She rushed back to her makeup counter, rifling through drawers in search of something to reduce the redness. There were hundreds of lipsticks, mascaras, eye liners, powders, primers, concealers, lotions, and balms… yet she seemed to have nothing capable of treating eyes that gave her the appearance of a vampire!
As she dredged up the last contents of a fifth drawer, she came across a small, gaudily decorated tincture bottle given to her a few years back by an old friend named Brie. Always a bit of a suburban hippie, Brie had ordered her a variety of poorly packaged herbal remedies—including the small bottle she now held. Its peeling, handwritten label read:

Eyebright

Two drops per eye

See Things More Clearly!

With no other options readily available, Wynona decided to give the remedy a try. She reasoned that, short of permanently losing her vision, her eyes couldn’t get much worse than they already were. She wasn’t about to let anything screw up this day. She had to be perfect.

*~*~*

As marriages go, Wynona’s had been a good one. It had started, as all the best do, in a flurry of passion. Wynona had been raised in a conservative household. Her father, a reasonably successful banker, had left most of the parenting to Wynona’s mother—a strict homemaker and disciplinarian. With her father frequently absent on business and her mother intent on bringing her up as an honest Christian woman, Wynona received little of the coddling frequently associated with her status as an only child. She did, however, receive the full burden of expectation. She performed well at school under constant pressure from her near omnipresent mother; receiving top marks in her classes, participating in extracurricular activities, and most importantly—avoiding the depredations of teenage boys.
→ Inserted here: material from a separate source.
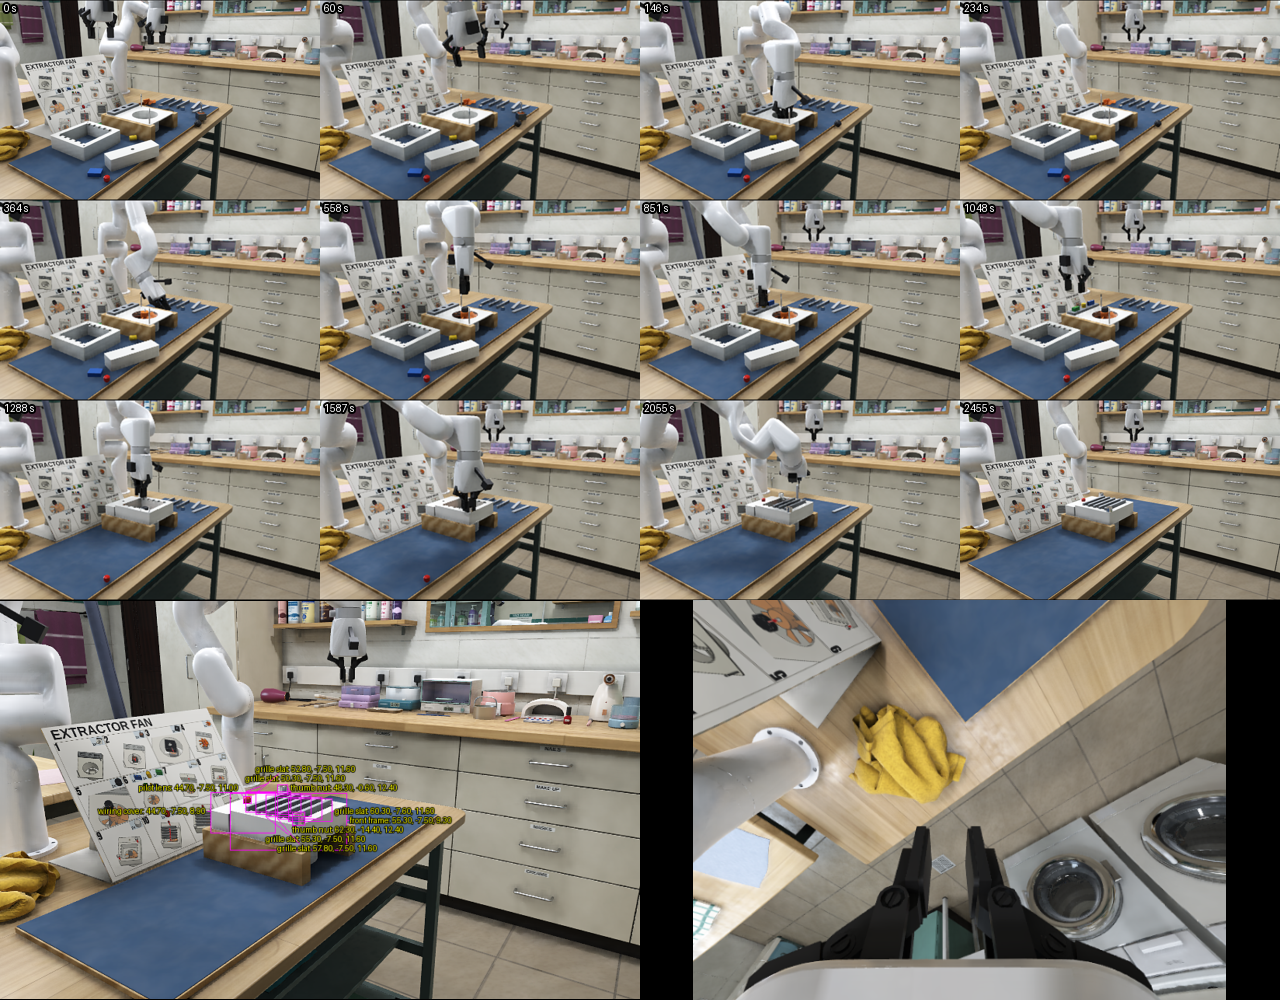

Everything changed when Wynona left home for college and she met her future husband. Not only was he tall and athletic; but he possessed an intensity which drew people to him like moths to a flame. He was articulate, worldly, and seemed to have a passionate opinion about every topic under the sun. Naturally, he was accompanied by floozies and hangers-on at virtually all times. Finding his retinue intimidating, Wynona was initially content to observe him from a distance.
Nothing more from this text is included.